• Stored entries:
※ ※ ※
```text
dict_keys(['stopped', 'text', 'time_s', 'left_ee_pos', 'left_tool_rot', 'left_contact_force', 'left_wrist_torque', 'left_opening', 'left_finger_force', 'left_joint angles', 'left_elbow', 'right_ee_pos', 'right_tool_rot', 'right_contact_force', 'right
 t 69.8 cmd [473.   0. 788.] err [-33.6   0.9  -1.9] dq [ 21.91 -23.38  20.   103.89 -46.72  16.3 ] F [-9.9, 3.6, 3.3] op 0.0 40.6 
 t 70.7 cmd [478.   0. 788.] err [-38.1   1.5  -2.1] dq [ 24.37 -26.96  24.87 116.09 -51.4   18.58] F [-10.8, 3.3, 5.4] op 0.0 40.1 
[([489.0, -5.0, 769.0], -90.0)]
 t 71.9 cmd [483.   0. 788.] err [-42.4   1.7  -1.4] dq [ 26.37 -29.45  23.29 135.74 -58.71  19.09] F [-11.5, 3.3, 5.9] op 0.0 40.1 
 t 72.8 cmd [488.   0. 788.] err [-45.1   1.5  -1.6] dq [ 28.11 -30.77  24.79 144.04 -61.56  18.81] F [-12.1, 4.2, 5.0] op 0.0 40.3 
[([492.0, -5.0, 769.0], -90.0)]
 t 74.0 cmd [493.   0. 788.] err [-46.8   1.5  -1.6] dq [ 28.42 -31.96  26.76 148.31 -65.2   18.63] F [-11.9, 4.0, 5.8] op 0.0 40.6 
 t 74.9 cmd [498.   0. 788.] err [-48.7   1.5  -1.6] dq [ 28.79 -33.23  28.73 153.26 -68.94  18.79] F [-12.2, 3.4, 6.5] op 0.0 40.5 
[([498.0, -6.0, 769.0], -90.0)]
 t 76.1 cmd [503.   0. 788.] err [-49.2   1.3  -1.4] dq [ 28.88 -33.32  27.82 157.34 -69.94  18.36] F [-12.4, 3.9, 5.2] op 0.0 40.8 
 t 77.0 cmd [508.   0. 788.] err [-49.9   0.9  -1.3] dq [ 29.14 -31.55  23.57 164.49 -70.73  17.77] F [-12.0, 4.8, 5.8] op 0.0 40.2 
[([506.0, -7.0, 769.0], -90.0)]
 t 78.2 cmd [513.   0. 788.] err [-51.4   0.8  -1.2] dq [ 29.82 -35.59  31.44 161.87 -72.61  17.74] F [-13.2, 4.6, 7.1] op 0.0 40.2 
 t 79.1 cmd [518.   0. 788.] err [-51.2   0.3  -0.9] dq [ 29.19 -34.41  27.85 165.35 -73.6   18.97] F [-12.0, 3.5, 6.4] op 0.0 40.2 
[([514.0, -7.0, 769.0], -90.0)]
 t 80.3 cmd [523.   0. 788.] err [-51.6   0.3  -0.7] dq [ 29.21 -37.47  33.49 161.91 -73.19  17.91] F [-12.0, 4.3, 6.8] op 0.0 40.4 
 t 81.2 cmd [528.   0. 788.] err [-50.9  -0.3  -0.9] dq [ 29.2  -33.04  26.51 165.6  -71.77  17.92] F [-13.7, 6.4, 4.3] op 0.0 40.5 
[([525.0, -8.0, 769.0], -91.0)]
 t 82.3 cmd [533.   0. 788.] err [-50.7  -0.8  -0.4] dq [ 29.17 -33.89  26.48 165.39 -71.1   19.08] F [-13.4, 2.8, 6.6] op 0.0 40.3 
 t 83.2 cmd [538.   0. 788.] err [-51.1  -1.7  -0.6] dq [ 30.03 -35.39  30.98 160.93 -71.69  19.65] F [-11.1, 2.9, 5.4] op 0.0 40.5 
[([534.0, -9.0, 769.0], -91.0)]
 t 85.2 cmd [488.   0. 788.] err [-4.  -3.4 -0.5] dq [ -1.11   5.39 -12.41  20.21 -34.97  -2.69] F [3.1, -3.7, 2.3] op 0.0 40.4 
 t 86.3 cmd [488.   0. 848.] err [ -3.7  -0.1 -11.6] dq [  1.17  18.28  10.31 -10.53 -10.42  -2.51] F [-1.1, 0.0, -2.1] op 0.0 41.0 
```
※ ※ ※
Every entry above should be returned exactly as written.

```text
dict_keys(['stopped', 'text', 'time_s', 'left_ee_pos', 'left_tool_rot', 'left_contact_force', 'left_wrist_torque', 'left_opening', 'left_finger_force', 'left_joint angles', 'left_elbow', 'right_ee_pos', 'right_tool_rot', 'right_contact_force', 'right
 t 69.8 cmd [473.   0. 788.] err [-33.6   0.9  -1.9] dq [ 21.91 -23.38  20.   103.89 -46.72  16.3 ] F [-9.9, 3.6, 3.3] op 0.0 40.6 
 t 70.7 cmd [478.   0. 788.] err [-38.1   1.5  -2.1] dq [ 24.37 -26.96  24.87 116.09 -51.4   18.58] F [-10.8, 3.3, 5.4] op 0.0 40.1 
[([489.0, -5.0, 769.0], -90.0)]
 t 71.9 cmd [483.   0. 788.] err [-42.4   1.7  -1.4] dq [ 26.37 -29.45  23.29 135.74 -58.71  19.09] F [-11.5, 3.3, 5.9] op 0.0 40.1 
 t 72.8 cmd [488.   0. 788.] err [-45.1   1.5  -1.6] dq [ 28.11 -30.77  24.79 144.04 -61.56  18.81] F [-12.1, 4.2, 5.0] op 0.0 40.3 
[([492.0, -5.0, 769.0], -90.0)]
 t 74.0 cmd [493.   0. 788.] err [-46.8   1.5  -1.6] dq [ 28.42 -31.96  26.76 148.31 -65.2   18.63] F [-11.9, 4.0, 5.8] op 0.0 40.6 
 t 74.9 cmd [498.   0. 788.] err [-48.7   1.5  -1.6] dq [ 28.79 -33.23  28.73 153.26 -68.94  18.79] F [-12.2, 3.4, 6.5] op 0.0 40.5 
[([498.0, -6.0, 769.0], -90.0)]
 t 76.1 cmd [503.   0. 788.] err [-49.2   1.3  -1.4] dq [ 28.88 -33.32  27.82 157.34 -69.94  18.36] F [-12.4, 3.9, 5.2] op 0.0 40.8 
 t 77.0 cmd [508.   0. 788.] err [-49.9   0.9  -1.3] dq [ 29.14 -31.55  23.57 164.49 -70.73  17.77] F [-12.0, 4.8, 5.8] op 0.0 40.2 
[([506.0, -7.0, 769.0], -90.0)]
 t 78.2 cmd [513.   0. 788.] err [-51.4   0.8  -1.2] dq [ 29.82 -35.59  31.44 161.87 -72.61  17.74] F [-13.2, 4.6, 7.1] op 0.0 40.2 
 t 79.1 cmd [518.   0. 788.] err [-51.2   0.3  -0.9] dq [ 29.19 -34.41  27.85 165.35 -73.6   18.97] F [-12.0, 3.5, 6.4] op 0.0 40.2 
[([514.0, -7.0, 769.0], -90.0)]
 t 80.3 cmd [523.   0. 788.] err [-51.6   0.3  -0.7] dq [ 29.21 -37.47  33.49 161.91 -73.19  17.91] F [-12.0, 4.3, 6.8] op 0.0 40.4 
 t 81.2 cmd [528.   0. 788.] err [-50.9  -0.3  -0.9] dq [ 29.2  -33.04  26.51 165.6  -71.77  17.92] F [-13.7, 6.4, 4.3] op 0.0 40.5 
[([525.0, -8.0, 769.0], -91.0)]
 t 82.3 cmd [533.   0. 788.] err [-50.7  -0.8  -0.4] dq [ 29.17 -33.89  26.48 165.39 -71.1   19.08] F [-13.4, 2.8, 6.6] op 0.0 40.3 
 t 83.2 cmd [538.   0. 788.] err [-51.1  -1.7  -0.6] dq [ 30.03 -35.39  30.98 160.93 -71.69  19.65] F [-11.1, 2.9, 5.4] op 0.0 40.5 
[([534.0, -9.0, 769.0], -91.0)]
 t 85.2 cmd [488.   0. 788.] err [-4.  -3.4 -0.5] dq [ -1.11   5.39 -12.41  20.21 -34.97  -2.69] F [3.1, -3.7, 2.3] op 0.0 40.4 
 t 86.3 cmd [488.   0. 848.] err [ -3.7  -0.1 -11.6] dq [  1.17  18.28  10.31 -10.53 -10.42  -2.51] F [-1.1, 0.0, -2.1] op 0.0 41.0 
```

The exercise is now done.